А вот если бы Стюарт был наполовину французом, в 1962-м он бы насвистывал Джонни Халлидей, Let`s twist again, галльскую версию. Каково вам? По-моему остроумно. А вот еще – Халлидей был наполовину бельгиец. По отцовской линии.
Стюарт: В 1962-м мне было четыре года. Так, для протокола.
Джиллиан: Вообще-то я не думаю, что делю людей по категориям. Просто если в мире и есть пара людей, которых я понимаю, так это Стюарт и Оливер. В конце концов я была замужем за обоими.
Стюарт: Логика. Кажется кто-то тут говорил о логике? Вот вам логика: вы уезжаете, а люди считают, что вы ничуть не изменились. Вот самая безобразная логика, какую только можно найти.
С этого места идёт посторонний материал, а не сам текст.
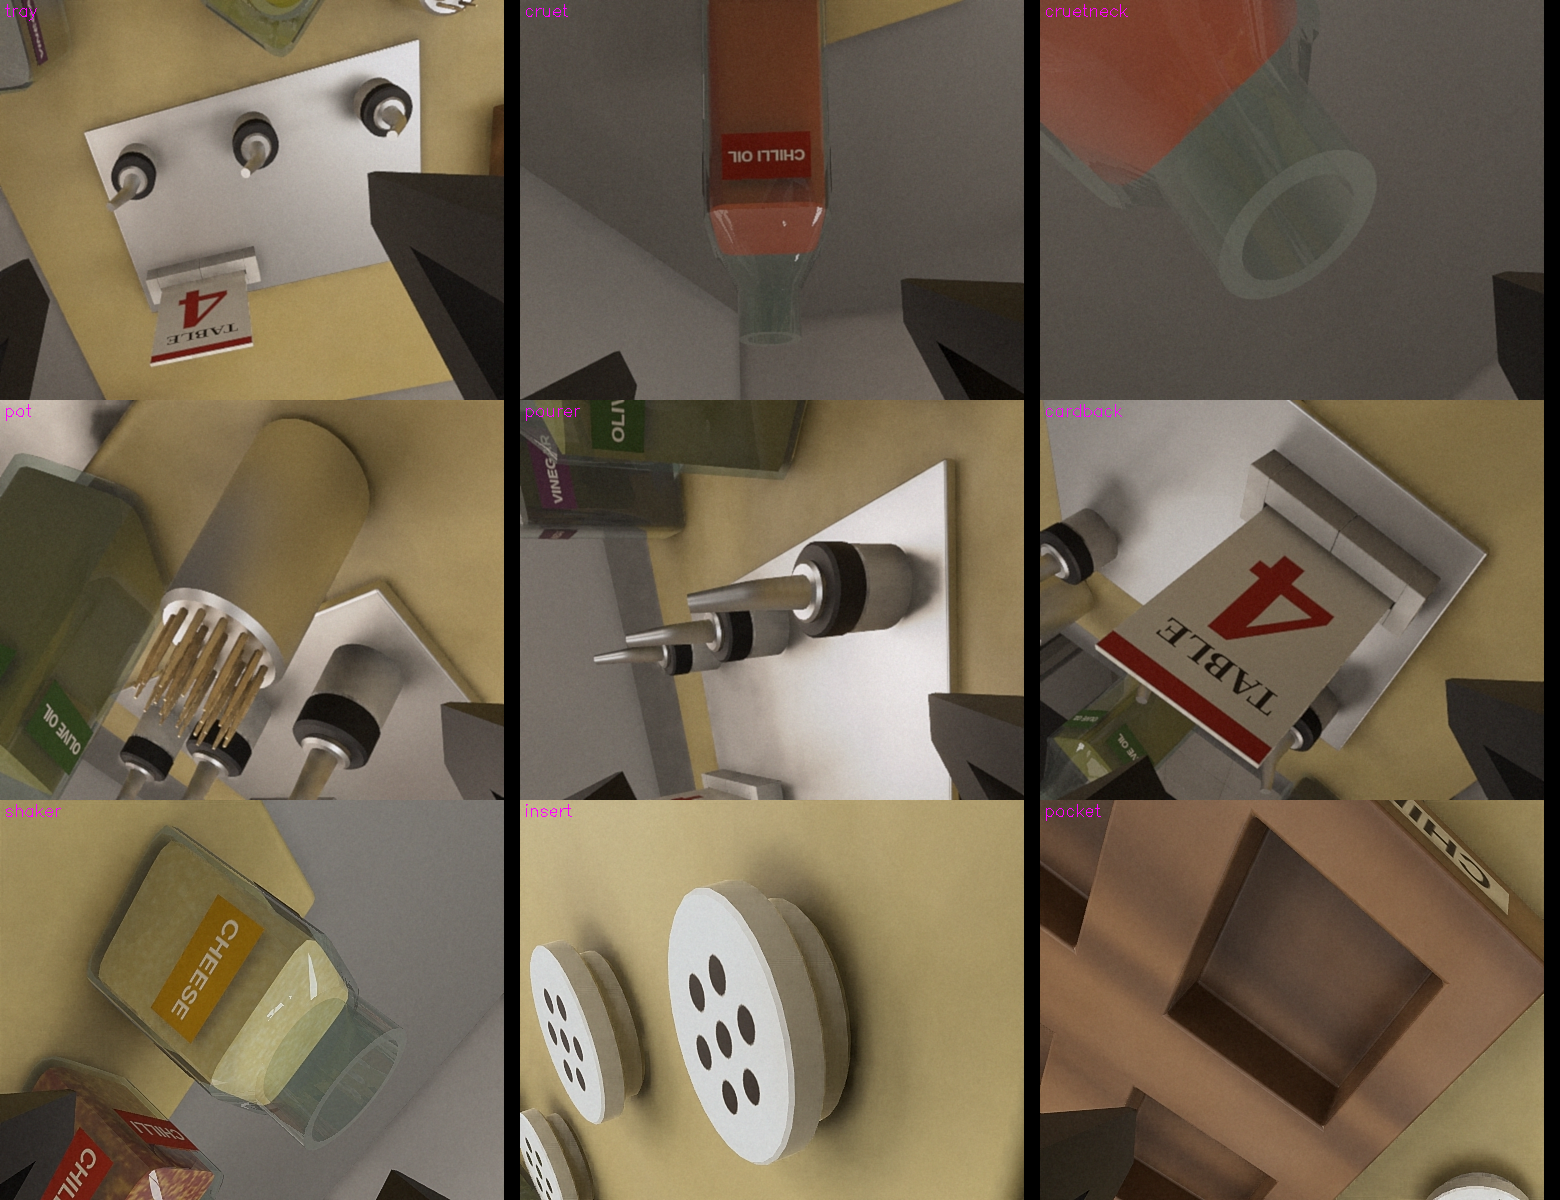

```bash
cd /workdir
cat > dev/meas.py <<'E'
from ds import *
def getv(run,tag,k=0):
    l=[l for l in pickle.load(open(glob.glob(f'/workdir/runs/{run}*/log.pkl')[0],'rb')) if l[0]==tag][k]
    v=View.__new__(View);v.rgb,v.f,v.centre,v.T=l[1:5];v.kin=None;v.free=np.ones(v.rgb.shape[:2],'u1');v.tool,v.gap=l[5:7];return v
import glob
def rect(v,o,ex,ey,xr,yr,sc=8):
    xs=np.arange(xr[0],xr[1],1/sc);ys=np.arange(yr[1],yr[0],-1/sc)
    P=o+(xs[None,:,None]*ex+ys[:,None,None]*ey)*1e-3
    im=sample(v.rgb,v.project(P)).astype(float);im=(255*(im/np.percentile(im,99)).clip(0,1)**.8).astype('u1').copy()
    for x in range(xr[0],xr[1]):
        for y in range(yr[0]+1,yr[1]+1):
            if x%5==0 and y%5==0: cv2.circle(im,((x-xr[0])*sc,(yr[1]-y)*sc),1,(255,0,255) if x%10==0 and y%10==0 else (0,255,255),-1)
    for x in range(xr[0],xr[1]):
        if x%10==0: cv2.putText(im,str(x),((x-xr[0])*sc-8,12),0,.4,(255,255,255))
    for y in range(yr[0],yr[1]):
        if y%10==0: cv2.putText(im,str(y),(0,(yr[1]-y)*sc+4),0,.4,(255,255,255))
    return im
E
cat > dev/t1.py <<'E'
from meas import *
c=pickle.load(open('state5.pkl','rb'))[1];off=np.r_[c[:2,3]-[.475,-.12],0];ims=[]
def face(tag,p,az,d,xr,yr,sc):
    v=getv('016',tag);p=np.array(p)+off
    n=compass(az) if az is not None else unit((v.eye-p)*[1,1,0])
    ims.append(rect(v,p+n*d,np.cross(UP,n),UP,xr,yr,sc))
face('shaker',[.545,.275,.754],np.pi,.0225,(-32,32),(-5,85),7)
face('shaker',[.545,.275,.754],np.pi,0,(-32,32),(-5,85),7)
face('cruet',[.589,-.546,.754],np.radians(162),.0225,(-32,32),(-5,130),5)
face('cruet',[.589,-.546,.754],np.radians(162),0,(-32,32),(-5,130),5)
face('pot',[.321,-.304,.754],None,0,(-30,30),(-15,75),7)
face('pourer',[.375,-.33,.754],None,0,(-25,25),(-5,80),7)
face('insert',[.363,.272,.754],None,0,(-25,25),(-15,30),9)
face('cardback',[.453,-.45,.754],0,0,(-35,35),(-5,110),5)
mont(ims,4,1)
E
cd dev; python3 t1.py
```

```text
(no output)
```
Оливер: Только не поймите мои рассуждения о les belges[4] превратно. Когда какой-нибудь чванливый обеденный патриотишка выпрастает себя из-за стола и обратится к остальным: «Назовите мне шесть знаменитых бельгийцев», я первый, кто откликнется. Не смутившись уточнением «кроме Сименона».
Может это и вовсе не имеет отношения к тому, что она француженка. Может это средний возраст. То, что случается с некоторыми, пусть и не со всеми. В случае с Джилл поезд прибывает на станцию точно в назначенное время, пар поднимает свисток, котел остыл и машинист устал. Но задайтесь вопросом – а когда Стюарт превратился в мужчину средних лет, так что все, о чем с ним можно еще поспорить – было ли это до или после того как у него обвисли яички? Видели его фотографию в детской коляске, где он в полосатой тройке из распашонок и подгузника?
Тогда как Оливер? Оливер давным давно решил – нет, интуитивно знал, – что средний возраст это что-то унизительное, деклассированное, то, в чем нет изюминки. Оливер собирается ужать средний возраст до дремотного покоя послеполуденной мигрени. Он верит в юность и верит в мудрость и собирается перейти от мудрой юности к юной мудрости с помощью пригоршни парацетамола и косметической маски от какой-нибудь экзотической авиалинии.
Стюарт: Кто-то однажды заметил, что можно распознать законченного эгоманьяка по тому, как он говорит о себе в третьем лице. Даже Их Величества не пользуются больше королевским множественным. Но есть спортсмены и рок-звезды, которые именно так о себе и говорят, словно это вполне естественно. Не замечали? Бобби Такой-то, обвиненный в том, что он словчил, чтобы получить пенальти или что-нибудь в этом роде, и вот он отвечает: «Нет, Бобби Такой-то никогда бы такого не сделал». Как будто существует еще один человек с тем же именем, который несет бремя ответственности и принимает огонь на себя.
Вряд ли у Оливера есть на то основания. Ведь его не назовешь в прямом смысле слова знаменитостью. Однако он говорит о себе в третьем лице так, словно он золотой призер Олимпийских игр. Или скорее шизофреник.
Оливер: А что вы думаете о северо-южной реструктуризации долга? О будущем евро? Улыбке на лице экономических тигров? Удалось ли металопрокатчикам изгнать страх расплавления? Уверен, Стюарт занимает четкую и обоснованную позицию по всем этим вопросам. Он даже не столько озабочен, сколько отягощен. Готов поспорить на шесть знаменитых бельгийцев, что Стюарт не знает разницы между двумя словами. Он относится к тем, кто считает, что можно быть озабоченным только сексом, старый болван. Образчик честности и все такое. Но, скажем так, несколько лишен чувства юмора.
Джиллиан: Послушайте, хватит, вы оба. Хватит. Это глупо. Что о вас подумают?
Оливер: Ну что я вам говорил? Поезд прибывает на станцию. Пф, пф, пф, пф…
Джиллиан: Если мы хотим начать все по новой, мы должны играть по правилам. Никаких междусобойчиков. И потом, кто отведет Софи на музыку?
Оливер: На тот случай если вам интересно, Джиллиан – из тех, кто гадает на кофейной гуще.
Стюарт: Вас интересует свинина? Настоящая свинина, со вкусом настоящей отбивной? Как вы относитесь к генной инженерии?
Оливер: Шесть, исключая Сименона? Легче простого. Магритт[5], Чезар Франк[6], Меттерлинк[7], Жак Брель[8], Дельво[9] и Эрже[10], создатель Тинтин. Плюс пятьдесят процентов Джонни Халлидея, в качестве pourboire[11].
Джиллиан: Хватит! Один другого стоите. Никто не понимает о чем вы. Послушайте, я думаю надо все объяснить.